Infosys has now reworked contracts of employees after Bansal’s exit.

Severance pay is an amount, pre-decided by the company, given to an employee who is required to exit the company.

A severance pay of six to 12 months is not unusual and in some cases it could be as high as two years for senior level employees.

In global companies, it can even go upto 36 months case when it the CEO who is being asked to step down due to M&A activity or restructuring. However, if the individual has been accused of any wrongdoing or embezzlement of funds, no such pay is given.

Rituparna Chakraborty, executive vice president, TeamLease Services says: “If a company has a severance policy, they will have a policy around and may not do it as a one-off case since it may raise questions later. Here, sometimes the tenure and past contributions are also taken into consideration.” She added that it is advisable that organisations have a severance policy for a certain grade and above that is clearly stated and documented.

There is no law mandating an amount to be given as a severance pay and it differs across companies. Usually when there is a merger of two companies, one set of senior managers including the chief executive officer and chief financial officer are no longer required in the merged entity. Hence, as an incentive for them being in the company and also as an enabler, severance pay is given out.

“Mostly, severance pay is given when someone is asked to leave or when an agreement is struck at the time of hiring that person or if there is a contractual obligation,” Chakraborty added.

Labour laws do not have any specific provisions regarding the pay to be paid to top management if the company shuts down or there is any restructuring. The law states that if a company which has more than 100 employee is letting go of people, they are required to take permission from the labour department. They can work out a severance pay which can go upto 15 days (of every year of service) of a worker’s average salary.

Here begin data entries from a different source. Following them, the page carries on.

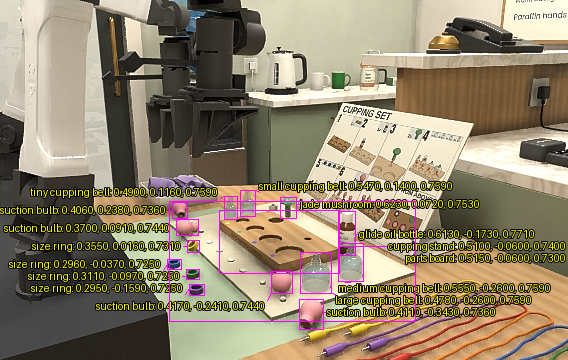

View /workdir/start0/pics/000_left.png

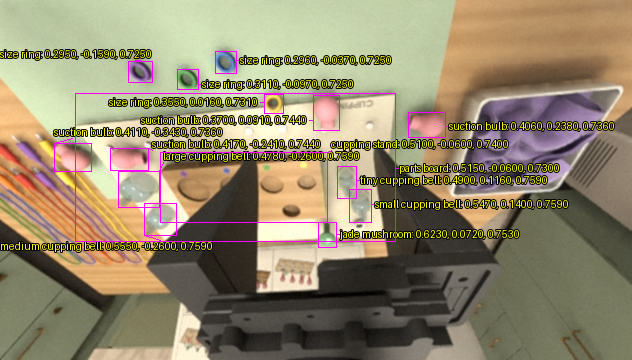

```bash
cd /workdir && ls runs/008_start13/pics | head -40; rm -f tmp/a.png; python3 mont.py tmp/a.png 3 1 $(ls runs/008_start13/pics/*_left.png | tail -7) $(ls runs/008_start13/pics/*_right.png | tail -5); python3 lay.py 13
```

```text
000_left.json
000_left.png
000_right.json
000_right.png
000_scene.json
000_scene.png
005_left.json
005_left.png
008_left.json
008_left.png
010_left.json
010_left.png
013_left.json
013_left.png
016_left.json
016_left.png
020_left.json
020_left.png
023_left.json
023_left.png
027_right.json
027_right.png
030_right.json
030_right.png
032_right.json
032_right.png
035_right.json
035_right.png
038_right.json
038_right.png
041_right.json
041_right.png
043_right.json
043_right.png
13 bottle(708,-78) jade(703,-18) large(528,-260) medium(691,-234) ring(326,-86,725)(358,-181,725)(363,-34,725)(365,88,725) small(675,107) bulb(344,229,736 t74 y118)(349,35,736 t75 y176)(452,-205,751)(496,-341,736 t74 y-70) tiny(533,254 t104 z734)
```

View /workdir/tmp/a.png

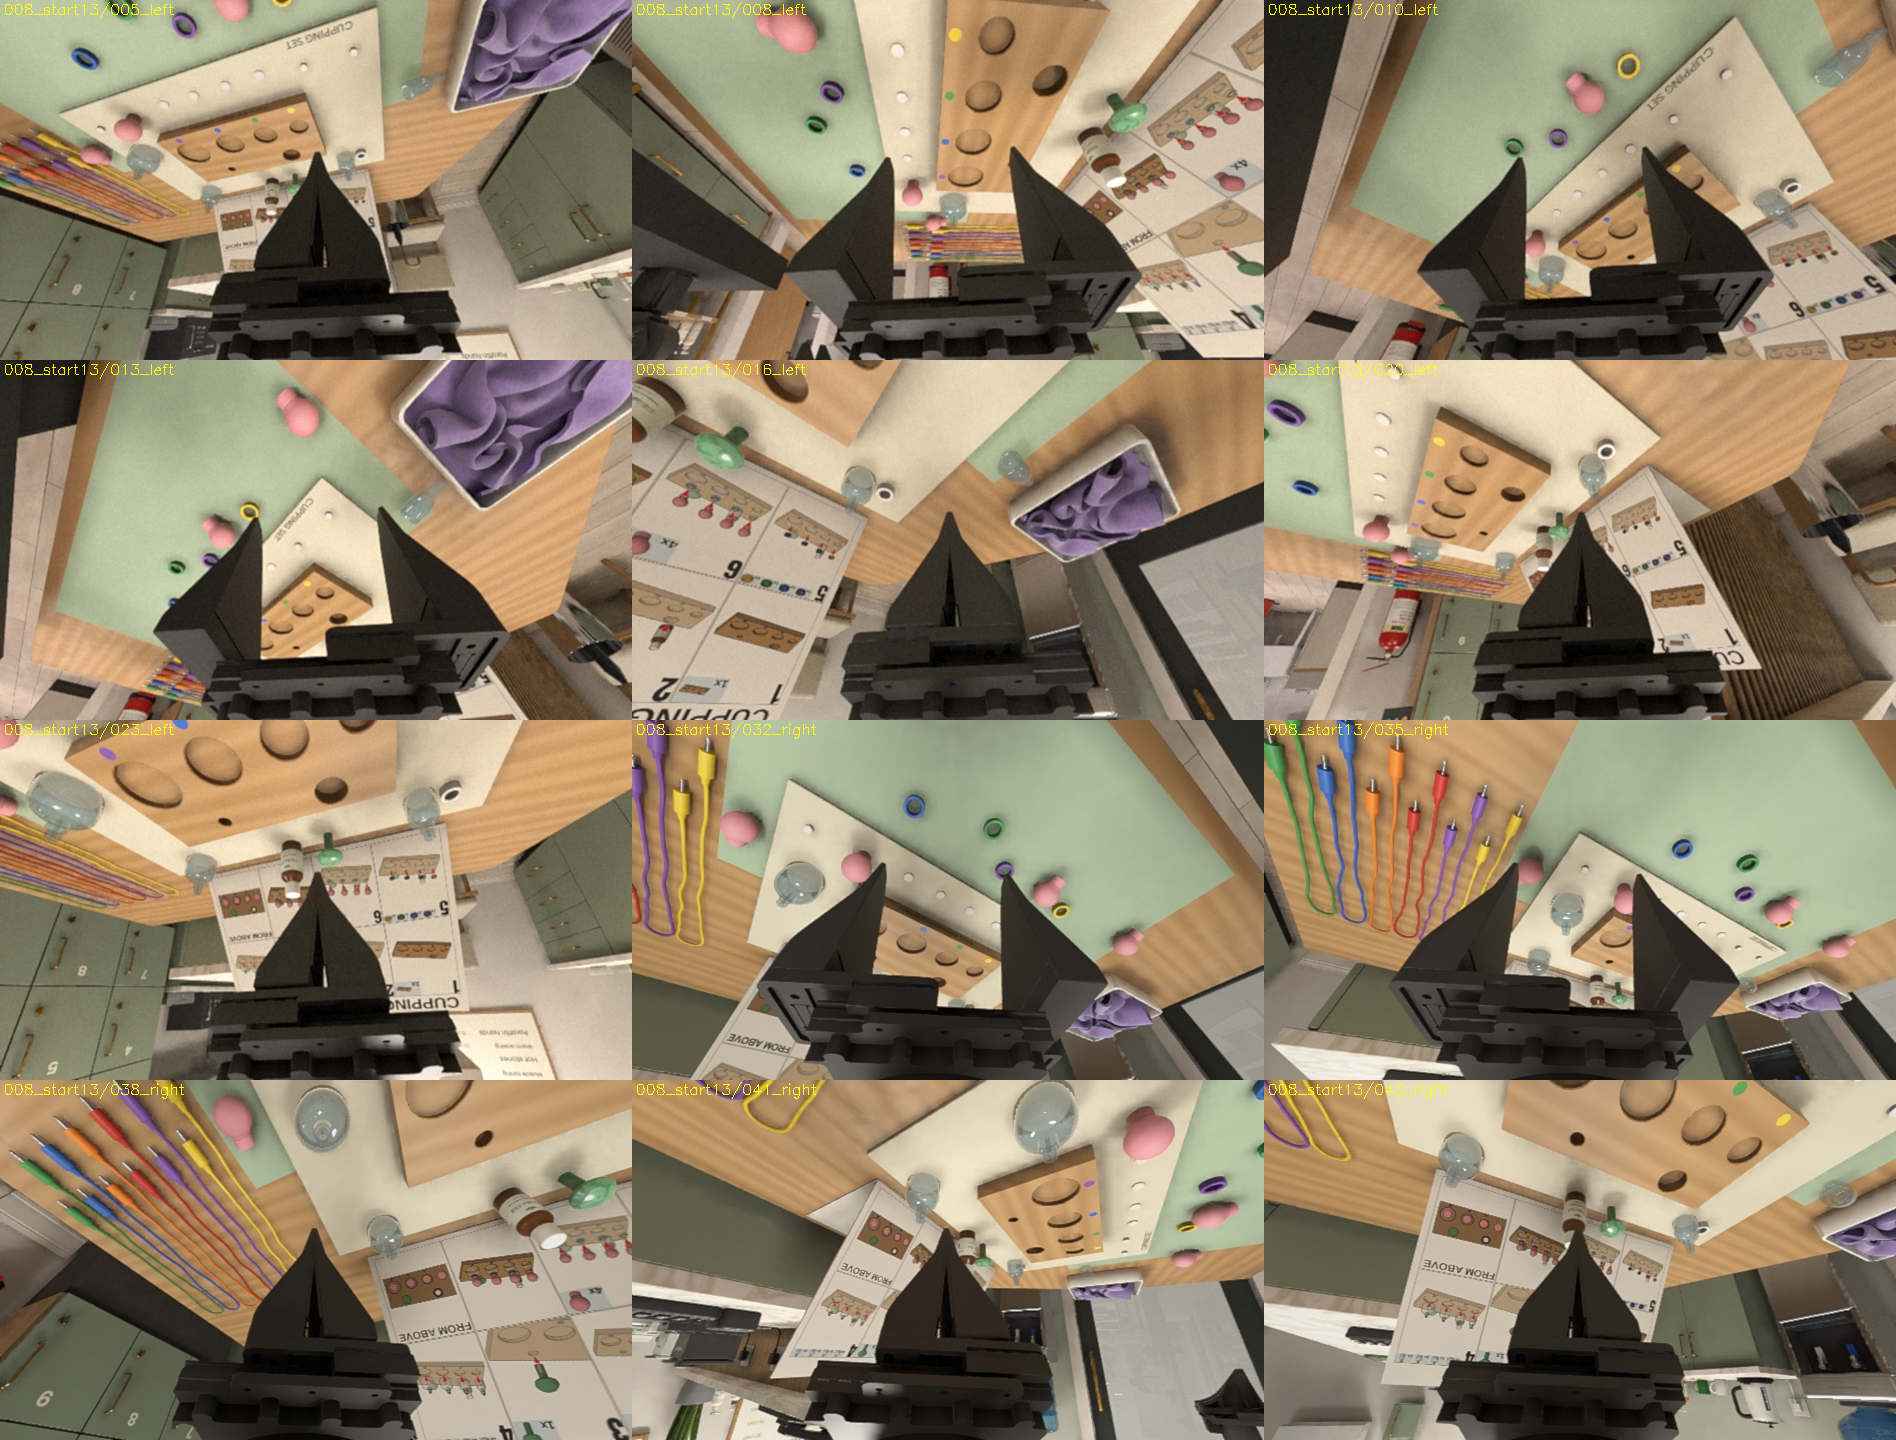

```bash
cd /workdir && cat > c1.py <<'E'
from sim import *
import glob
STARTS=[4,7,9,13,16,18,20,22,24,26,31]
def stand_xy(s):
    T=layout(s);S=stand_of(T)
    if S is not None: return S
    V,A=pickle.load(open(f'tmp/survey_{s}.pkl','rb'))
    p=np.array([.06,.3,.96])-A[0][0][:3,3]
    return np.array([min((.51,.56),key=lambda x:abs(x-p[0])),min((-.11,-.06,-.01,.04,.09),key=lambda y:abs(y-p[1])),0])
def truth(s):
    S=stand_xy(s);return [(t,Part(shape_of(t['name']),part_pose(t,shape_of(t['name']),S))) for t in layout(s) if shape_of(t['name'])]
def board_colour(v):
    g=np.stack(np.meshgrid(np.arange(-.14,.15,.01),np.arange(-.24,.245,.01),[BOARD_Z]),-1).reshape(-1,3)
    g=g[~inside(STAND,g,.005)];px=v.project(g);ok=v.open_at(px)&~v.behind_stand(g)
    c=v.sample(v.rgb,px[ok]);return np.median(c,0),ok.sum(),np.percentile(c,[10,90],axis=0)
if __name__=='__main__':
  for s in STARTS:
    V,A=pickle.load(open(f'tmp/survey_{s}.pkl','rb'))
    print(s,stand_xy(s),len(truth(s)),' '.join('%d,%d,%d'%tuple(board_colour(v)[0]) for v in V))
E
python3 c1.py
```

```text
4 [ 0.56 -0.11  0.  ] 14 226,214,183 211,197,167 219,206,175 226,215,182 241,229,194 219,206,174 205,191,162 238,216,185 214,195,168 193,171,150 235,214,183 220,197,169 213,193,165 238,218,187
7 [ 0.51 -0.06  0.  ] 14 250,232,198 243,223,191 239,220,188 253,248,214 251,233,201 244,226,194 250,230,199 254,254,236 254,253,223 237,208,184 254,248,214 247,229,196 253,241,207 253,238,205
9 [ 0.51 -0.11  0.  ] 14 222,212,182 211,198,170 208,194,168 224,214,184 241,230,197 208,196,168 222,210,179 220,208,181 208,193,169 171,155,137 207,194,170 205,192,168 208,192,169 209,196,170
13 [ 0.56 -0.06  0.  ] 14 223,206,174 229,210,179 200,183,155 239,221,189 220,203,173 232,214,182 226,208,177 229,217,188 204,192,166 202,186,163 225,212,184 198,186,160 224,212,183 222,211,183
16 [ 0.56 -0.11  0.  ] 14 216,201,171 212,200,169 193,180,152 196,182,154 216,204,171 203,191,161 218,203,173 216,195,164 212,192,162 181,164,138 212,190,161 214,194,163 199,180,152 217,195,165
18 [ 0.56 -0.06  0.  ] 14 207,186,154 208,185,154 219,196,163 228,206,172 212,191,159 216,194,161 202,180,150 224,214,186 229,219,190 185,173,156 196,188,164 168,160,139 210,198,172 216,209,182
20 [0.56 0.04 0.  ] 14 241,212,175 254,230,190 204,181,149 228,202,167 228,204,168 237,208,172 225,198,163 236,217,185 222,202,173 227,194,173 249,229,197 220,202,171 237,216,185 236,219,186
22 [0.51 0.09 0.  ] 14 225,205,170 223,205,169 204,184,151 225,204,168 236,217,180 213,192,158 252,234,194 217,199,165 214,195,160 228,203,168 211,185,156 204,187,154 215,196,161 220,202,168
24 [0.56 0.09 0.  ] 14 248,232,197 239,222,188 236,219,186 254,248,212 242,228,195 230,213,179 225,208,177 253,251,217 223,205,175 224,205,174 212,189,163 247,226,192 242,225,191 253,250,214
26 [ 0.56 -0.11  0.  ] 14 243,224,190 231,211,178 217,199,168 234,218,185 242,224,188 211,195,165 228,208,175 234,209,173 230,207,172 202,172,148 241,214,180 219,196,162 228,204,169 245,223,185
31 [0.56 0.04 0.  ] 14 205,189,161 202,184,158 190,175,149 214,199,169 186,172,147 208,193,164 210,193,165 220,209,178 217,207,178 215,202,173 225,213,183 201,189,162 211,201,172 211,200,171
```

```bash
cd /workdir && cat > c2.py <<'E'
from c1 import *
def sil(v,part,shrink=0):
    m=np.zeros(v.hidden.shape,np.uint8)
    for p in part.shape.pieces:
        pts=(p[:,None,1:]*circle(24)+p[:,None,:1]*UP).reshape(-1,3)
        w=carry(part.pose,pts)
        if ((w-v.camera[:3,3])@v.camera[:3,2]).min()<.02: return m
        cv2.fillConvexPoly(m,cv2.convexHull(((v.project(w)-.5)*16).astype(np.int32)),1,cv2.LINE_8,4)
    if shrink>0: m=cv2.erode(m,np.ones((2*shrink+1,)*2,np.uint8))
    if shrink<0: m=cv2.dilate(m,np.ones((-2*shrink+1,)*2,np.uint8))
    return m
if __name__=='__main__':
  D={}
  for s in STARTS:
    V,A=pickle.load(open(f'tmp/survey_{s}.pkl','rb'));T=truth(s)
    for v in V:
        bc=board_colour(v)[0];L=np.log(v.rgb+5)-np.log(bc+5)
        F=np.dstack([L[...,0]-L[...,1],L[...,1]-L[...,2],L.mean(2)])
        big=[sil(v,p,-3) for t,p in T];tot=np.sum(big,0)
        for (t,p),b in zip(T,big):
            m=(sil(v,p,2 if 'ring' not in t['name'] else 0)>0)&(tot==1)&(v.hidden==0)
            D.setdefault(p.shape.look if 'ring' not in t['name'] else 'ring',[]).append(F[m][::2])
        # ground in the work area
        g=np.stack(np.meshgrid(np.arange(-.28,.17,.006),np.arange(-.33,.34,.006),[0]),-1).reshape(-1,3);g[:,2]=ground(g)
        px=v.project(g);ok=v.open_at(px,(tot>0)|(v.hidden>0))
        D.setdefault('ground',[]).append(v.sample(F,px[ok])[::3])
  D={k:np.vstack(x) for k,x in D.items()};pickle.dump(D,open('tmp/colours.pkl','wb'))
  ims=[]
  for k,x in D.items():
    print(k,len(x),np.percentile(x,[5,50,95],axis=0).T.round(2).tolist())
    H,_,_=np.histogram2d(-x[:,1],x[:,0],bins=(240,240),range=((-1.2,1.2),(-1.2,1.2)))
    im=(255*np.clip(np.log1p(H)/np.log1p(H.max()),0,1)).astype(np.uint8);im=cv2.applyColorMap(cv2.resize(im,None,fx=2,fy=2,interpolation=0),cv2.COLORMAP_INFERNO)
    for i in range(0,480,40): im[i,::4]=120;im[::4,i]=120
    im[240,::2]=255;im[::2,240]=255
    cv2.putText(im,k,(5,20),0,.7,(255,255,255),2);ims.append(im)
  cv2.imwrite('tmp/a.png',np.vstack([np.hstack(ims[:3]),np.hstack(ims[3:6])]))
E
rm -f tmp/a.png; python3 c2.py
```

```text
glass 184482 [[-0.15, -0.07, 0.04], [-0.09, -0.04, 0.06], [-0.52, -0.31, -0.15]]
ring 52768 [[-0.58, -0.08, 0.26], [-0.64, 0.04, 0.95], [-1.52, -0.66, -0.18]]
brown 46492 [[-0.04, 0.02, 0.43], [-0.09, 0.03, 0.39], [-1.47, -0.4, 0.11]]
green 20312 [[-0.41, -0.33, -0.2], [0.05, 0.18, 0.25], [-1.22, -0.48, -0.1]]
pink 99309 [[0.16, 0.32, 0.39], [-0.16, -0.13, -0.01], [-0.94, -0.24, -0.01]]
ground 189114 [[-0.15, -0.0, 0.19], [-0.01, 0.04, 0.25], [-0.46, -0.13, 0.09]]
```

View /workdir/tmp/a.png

These laws are primarily applicable to factory workers and have been designed to protect their rights and curb employer misuse. The new labour code has proposed increase of severance pay to 45 days of employee salary for every year of service as severance pay so that the individual is not inconvenienced without another job in hand.

Apart from company restructuring, smaller entities and new companies also have such packages for incoming employees.

Sunil Goel, managing director, GlobalHunt said even startups or new entities hiring top management from the market make such provisions. “This is to give an assurance that if a company does wind up in a short duration, these executives have an incentive to join. The severance pay here is usually six months to one year and is in consideration of the individual taking time to find a new company. But if it is a stable company, severance pay is not part of the joining agreement,” he said further.

Infosys, in its press statement, had said that the Chairman Mr. R. Seshasayee made a statement at the Company's Annual General Meeting on June 18, 2016 explaining the rationale for the severance quantum and assuring the shareholders that there was no impropriety of any nature.